United States District Court, D. Kansas

July 29, 2019

UNITED STATES OF AMERICA, Plaintiff,
v.
ALBERT DEWAYNE BANKS (01), Defendant.

          MEMORANDUM AND ORDER

          Daniel D. Crabtree United States District Judge

         This case is before the court on remand from the United States Court of Appeals for the Tenth Circuit. The remand follows the Supreme Court's decision in Carpenter v. United States, 138 S.Ct. 2206 (2018), ruling that the government's seizure of historical cell-site location information (“CSLI”) under an 18 U.S.C. § 2703(d) order does not generally satisfy the Fourth Amendment's warrant requirement. On remand, defendant Albert DeWayne Banks argues the court should vacate his convictions because the government relied on evidence dependent on CSLI acquired under a § 2703(d) order. The government responds, arguing: (1) the court's alternative discussion about probable cause before issuing the § 2703(d) order rendered the § 2703(d) order a de facto warrant; (2) the good faith exception applies where it seized the CSLI under a § 2703(d) order before the Supreme Court decided Carpenter; and (3) the error in admitting the CSLI-dependent evidence was harmless beyond a reasonable doubt.
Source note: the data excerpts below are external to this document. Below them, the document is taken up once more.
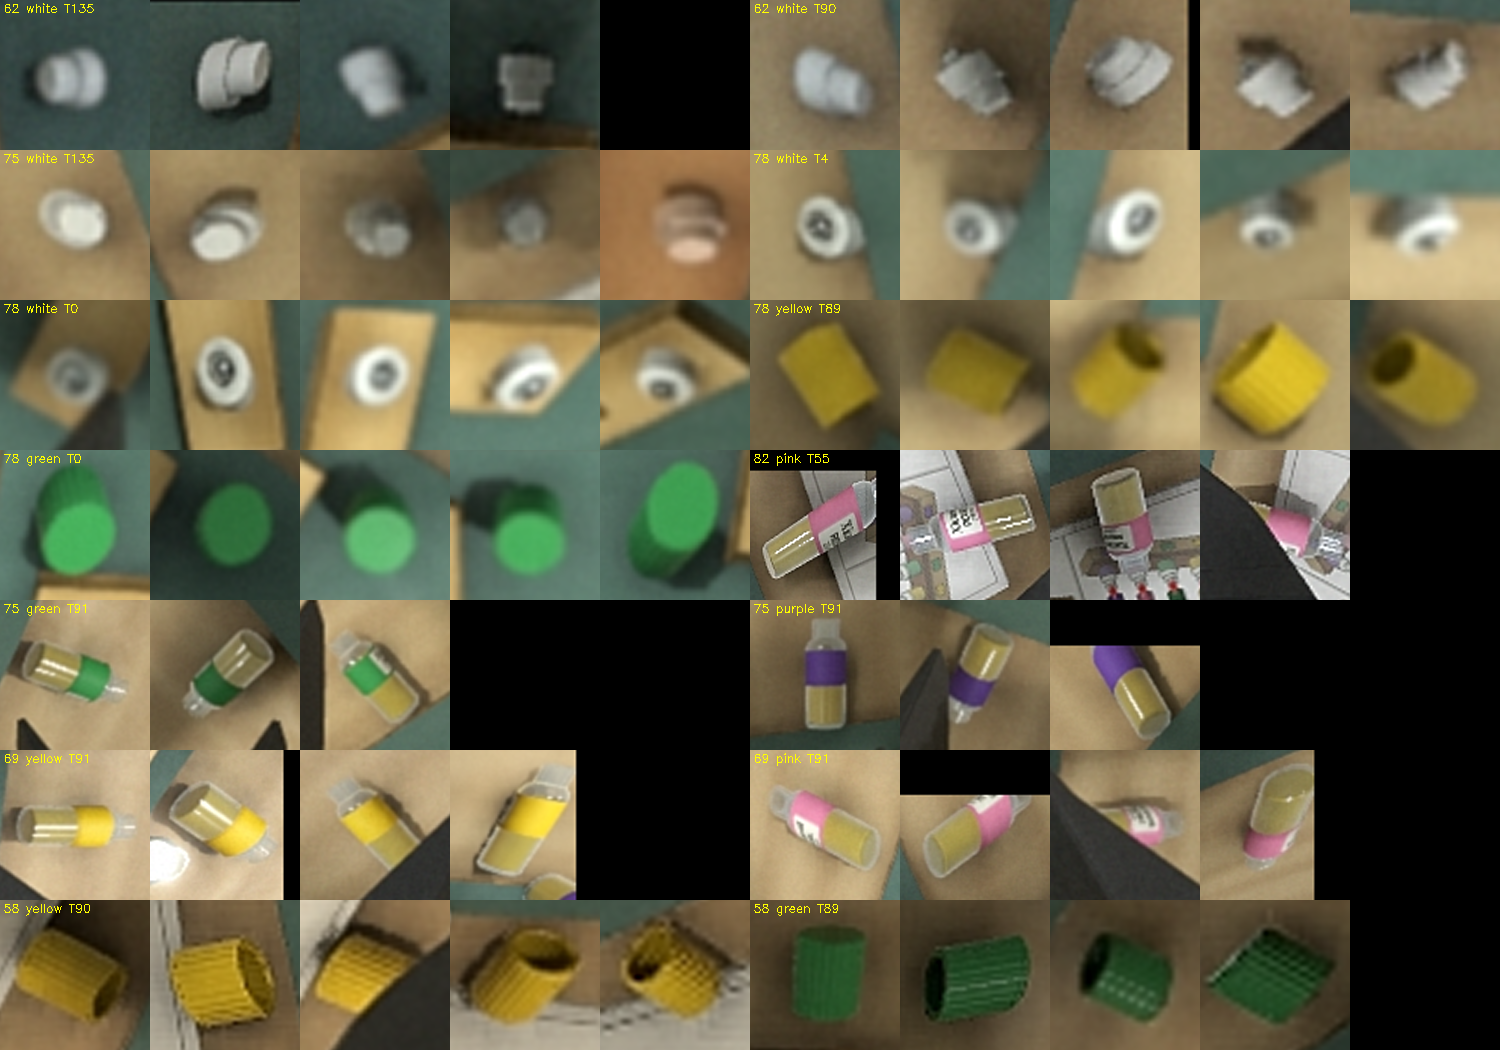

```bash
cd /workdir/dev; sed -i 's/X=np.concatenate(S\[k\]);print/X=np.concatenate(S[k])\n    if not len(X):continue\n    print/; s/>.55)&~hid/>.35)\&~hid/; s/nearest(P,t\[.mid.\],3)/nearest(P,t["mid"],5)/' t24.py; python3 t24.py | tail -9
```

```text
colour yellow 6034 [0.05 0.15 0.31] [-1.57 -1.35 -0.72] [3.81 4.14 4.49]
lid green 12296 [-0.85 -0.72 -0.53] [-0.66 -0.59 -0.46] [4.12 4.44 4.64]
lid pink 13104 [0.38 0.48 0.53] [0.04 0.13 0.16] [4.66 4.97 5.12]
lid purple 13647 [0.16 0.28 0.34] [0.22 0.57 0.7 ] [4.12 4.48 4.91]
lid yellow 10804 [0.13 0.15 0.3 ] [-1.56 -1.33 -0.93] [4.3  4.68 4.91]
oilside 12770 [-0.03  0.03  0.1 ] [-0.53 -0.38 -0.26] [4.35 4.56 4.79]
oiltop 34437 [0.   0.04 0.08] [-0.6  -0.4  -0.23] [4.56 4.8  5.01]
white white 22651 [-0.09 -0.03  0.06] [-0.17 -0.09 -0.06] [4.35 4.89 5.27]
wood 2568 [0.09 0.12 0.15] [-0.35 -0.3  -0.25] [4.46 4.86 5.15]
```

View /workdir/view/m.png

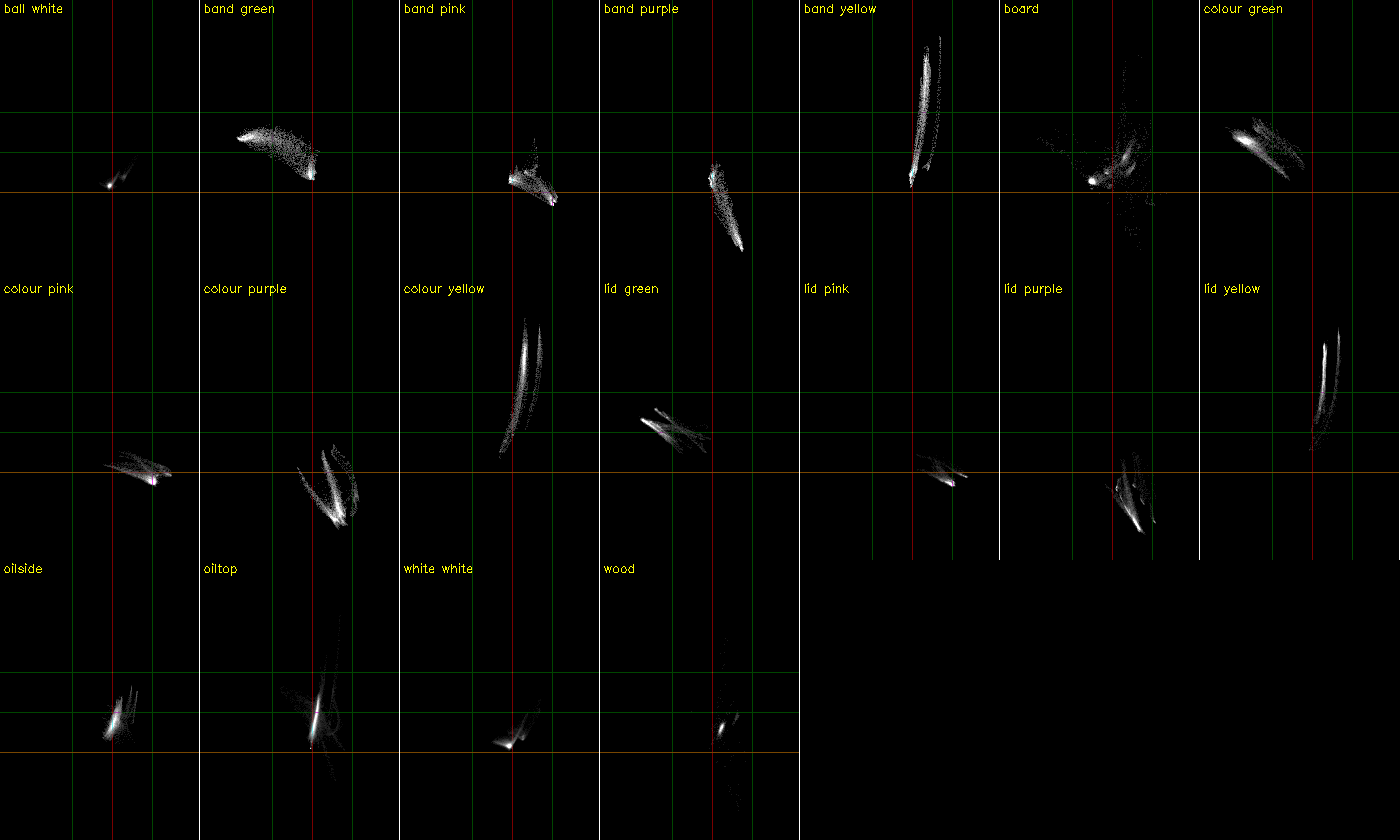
The court concludes its probable cause discussion was dicta that did not convert the § 2703(d) order into a warrant. And, the court concludes the government waived its good-faith argument by not raising it before the Tenth Circuit. But, the court concludes admission of the CSLI-dependent evidence was harmless beyond a reasonable doubt for all counts of conviction. The court thus denies Mr. Banks relief on his convictions.

         I. Pre-Carpenter Factual and Procedural Background

         In 2012, Kansas authorities, through a series of controlled purchases, determined Mr. Banks, in concert with other named defendants, was selling cocaine. To gain evidence about the nature and scope of the drug enterprise, authorities sought a series of state-court wiretap orders under Sections 22-2514, et seq., of the Kansas Statutes Annotated. Doc. 1064 at 22-28. Judge David R. Platt, a District Judge in Kansas's Eighth Judicial District, issued at least nine orders authorizing wiretaps under Kansas law. See Docs. 379-1, 379-2, 379-3, 379-5, 379-7, 379-9, 379-10, 379-11, 379-13, 379-15 (wiretap orders for all defendants). The orders permitted authorities to tap phones belonging to members of the drug conspiracy, including two phones associated with Mr. Banks: (1) a prepaid Sprint line ending in 6704, believed to belong to Mr. Banks but with no subscriber information; and (2) a Sprint line ending in 9771, believed to belong to Mr. Banks but subscribed to a Glenda Robinson.[1] Docs. 379-2, 379-13. Judge Platt issued the first of the orders authorizing a wiretap on a phone associated with Mr. Banks on March 5, 2013. Doc 379-2 at 8.

         Under Kansas law, the wiretap orders only permitted authorities to intercept communications within Judge Platt's territorial jurisdiction-i.e., the four counties comprising Kansas's Eighth Judicial District. See Kan. Stat. Ann. § 22-2516(3) (“Upon such application the judge may enter an ex parte order, as requested or as modified, authorizing the interception of wire, oral or electronic communications within the territorial jurisdiction of such judge[.]”). But, authorities had tapped cellular communications from a location outside of those four counties without first establishing that the phone subject to a wiretap order was within one of the four counties when tapped. Doc. 517 at 3. Information from the tapped communications helped authorities understand Mr. Banks's role in the drug conspiracy.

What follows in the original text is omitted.